Il faut du souffle — beaucoup de souffle — pour raconter l'épopée d'Alfred Luginbühl, anonyme parmi les anonymes, mais au destin exceptionnel — et du souffle, dans Au Nom du feu, Pierre Béguin n'en manque pas. Auteur d'une dizaine de romans, il poursuit son interrogation sur la destinée humaine : comment un homme est-il appelé à devenir ce qu'il est ? Quel sens donner à la souffrance, au tragique, au hasard, au libre arbitre ? Il nous avait bluffés en éclairant l'affaire Jaccoud d'une lumière singulière, puis le destin de la scandaleuse Josette Bauer, qui a tant fasciné l'écrivain américain Truman Capote.
Ici, tout commence par des notes, laissées par Alfred Luginbühl à ses enfants après sa mort. Par un heureux hasard, les enfants rencontrent Pierre Béguin et lui confient les notes de leur père. À partir de ces notes, Béguin va écrire l'épopée d'Alfred Luginbühl, enfant naturel abandonné à une famille du bord du lac de Thoune, adolescent fugueur, puis lieutenant dans l'armée suisse, avant de déserter, en 1942, pour aller s'engager dans les SS allemandes afin de « combattre le bolchévisme ».

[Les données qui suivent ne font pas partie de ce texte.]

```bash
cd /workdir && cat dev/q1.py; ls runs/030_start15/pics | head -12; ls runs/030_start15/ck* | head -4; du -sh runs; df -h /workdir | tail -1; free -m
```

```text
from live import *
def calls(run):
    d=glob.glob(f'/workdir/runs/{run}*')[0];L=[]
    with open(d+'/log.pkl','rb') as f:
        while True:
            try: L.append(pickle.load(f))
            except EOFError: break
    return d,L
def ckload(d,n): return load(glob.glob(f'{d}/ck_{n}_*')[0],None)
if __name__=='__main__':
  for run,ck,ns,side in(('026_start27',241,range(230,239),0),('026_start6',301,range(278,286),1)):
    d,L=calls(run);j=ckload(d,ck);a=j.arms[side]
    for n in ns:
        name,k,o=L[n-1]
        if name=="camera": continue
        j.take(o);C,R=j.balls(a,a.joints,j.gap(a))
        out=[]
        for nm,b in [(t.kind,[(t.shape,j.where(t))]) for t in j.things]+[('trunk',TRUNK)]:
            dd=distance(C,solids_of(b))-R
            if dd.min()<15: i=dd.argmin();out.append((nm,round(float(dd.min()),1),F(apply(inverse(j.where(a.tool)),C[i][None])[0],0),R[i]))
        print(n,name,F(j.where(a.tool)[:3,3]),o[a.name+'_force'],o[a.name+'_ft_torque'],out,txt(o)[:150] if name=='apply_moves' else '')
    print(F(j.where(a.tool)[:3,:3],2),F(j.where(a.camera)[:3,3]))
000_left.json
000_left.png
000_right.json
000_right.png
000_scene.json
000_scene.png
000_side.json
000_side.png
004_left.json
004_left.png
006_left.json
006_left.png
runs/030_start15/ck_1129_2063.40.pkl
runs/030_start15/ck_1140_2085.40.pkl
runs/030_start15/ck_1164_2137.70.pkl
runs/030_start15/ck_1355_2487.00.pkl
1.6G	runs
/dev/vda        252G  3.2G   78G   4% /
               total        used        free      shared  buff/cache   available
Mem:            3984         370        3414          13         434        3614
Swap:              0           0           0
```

Le roman alterne les chapitres retraçant l'enfance de Lugenbühl, une enfance fracassée, digne de Dickens, solitaire, révoltée, malheureuse, et les chapitres à proprement parler guerriers. Car Au Nom du feu est un roman de guerre. La Seconde guerre mondiale y est décrite dans ses moindres détails, avec ses transhumances, ses massacres, la misère qui gagne peu à peu toute l'Europe à feu et à sang, la faim, la soif, tous les expédients qu'on invente pour survivre. Dans ces passages relatifs à la guerre, Pierre Béguin impressionne par son sens du détail, du récit épique, de l'odyssée guerrière.
À peine incorporé dans l'armée allemande, Luginbühl est envoyé en Carélie, tout au nord de l'Europe (aujourd'hui la Finlande). Il affrontera des conditions inhumaines pour défendre une ligne de front de plus en plus imaginaire. Et les alliances finiront par se renverser quand l'URSS de Staline signera un accord avec la Finlande. Les ennemis d'hier deviennent les alliés d'aujourd'hui et les Finlandais, qui étaient du côté de l'Allemagne nazie, passent sur l'autre bord ! Des tels renversements, le roman de Béguin en fourmille : il démontre avec brio l'absurdité de la guerre, la versatilité des dirigeants qui l'ont enclenchée et le mépris pour des hommes envoyés à l'abattoir pour rien. Là encore, Béguin déploie une grande maîtrise du récit, basé sur une immense documentation et les notes d'Alfred Lugenbühl. On est saisi par la force et la variété des descriptions, le talent véritablement épique de l'écrivain.
Une enfance fracassée, une adolescence passée en maison de correction (formidable description des Croisettes, sur les hauts de Lausanne, véritable prison pour adolescents « difficiles »), puis la guerre en Carélie, puis les blessures, les évasions rocambolesques (pour la dernière, Luginbühl se cache dans un cercueil!) et enfin le retour en Suisse, comme Ulysse retrouve Ithaque après son odyssée.
« J'étais bien conscient de n'avoir eu de cesse de me chercher une famille. À cet instant, je compris avec une absolue certitude où se trouvait la mienne. (…) Tant d'années, tant de combats, tant d'épreuves et de souffrances pour arriver à cette simple évidence : si je n'avais pas été en guerre contre moi, jamais je n'aurais même songé à faire la guerre, sur le front russe ou ailleurs. »
Avec Au Nom du feu, roman étourdissant, Pierre Béguin ne nous donne pas seulement un bon livre, mais un grand livre. Qu'on se le dise !
* Pierre Béguin, Au Nom du feu, Bernard Campiche éditeur, 2022.